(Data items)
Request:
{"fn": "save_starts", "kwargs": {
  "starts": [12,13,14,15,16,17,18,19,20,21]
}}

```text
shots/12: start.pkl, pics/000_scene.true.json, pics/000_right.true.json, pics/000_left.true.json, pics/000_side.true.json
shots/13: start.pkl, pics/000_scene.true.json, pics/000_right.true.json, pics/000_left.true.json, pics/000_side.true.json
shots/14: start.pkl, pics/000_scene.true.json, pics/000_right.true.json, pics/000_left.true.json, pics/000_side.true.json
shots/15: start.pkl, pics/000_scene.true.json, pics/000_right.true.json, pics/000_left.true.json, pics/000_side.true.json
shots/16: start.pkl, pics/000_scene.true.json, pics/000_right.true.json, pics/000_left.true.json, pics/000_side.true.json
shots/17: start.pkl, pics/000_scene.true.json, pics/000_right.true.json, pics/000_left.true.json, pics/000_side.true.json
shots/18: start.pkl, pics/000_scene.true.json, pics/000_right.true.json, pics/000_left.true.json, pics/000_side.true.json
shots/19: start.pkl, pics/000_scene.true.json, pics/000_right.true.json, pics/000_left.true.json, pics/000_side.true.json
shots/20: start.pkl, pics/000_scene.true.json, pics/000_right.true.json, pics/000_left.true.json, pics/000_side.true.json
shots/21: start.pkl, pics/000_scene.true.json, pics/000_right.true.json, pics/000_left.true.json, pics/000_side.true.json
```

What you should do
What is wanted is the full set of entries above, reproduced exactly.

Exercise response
Request:
{"fn": "save_starts", "kwargs": {
  "starts": [12,13,14,15,16,17,18,19,20,21]
}}

```text
shots/12: start.pkl, pics/000_scene.true.json, pics/000_right.true.json, pics/000_left.true.json, pics/000_side.true.json
shots/13: start.pkl, pics/000_scene.true.json, pics/000_right.true.json, pics/000_left.true.json, pics/000_side.true.json
shots/14: start.pkl, pics/000_scene.true.json, pics/000_right.true.json, pics/000_left.true.json, pics/000_side.true.json
shots/15: start.pkl, pics/000_scene.true.json, pics/000_right.true.json, pics/000_left.true.json, pics/000_side.true.json
shots/16: start.pkl, pics/000_scene.true.json, pics/000_right.true.json, pics/000_left.true.json, pics/000_side.true.json
shots/17: start.pkl, pics/000_scene.true.json, pics/000_right.true.json, pics/000_left.true.json, pics/000_side.true.json
shots/18: start.pkl, pics/000_scene.true.json, pics/000_right.true.json, pics/000_left.true.json, pics/000_side.true.json
shots/19: start.pkl, pics/000_scene.true.json, pics/000_right.true.json, pics/000_left.true.json, pics/000_side.true.json
shots/20: start.pkl, pics/000_scene.true.json, pics/000_right.true.json, pics/000_left.true.json, pics/000_side.true.json
shots/21: start.pkl, pics/000_scene.true.json, pics/000_right.true.json, pics/000_left.true.json, pics/000_side.true.json
```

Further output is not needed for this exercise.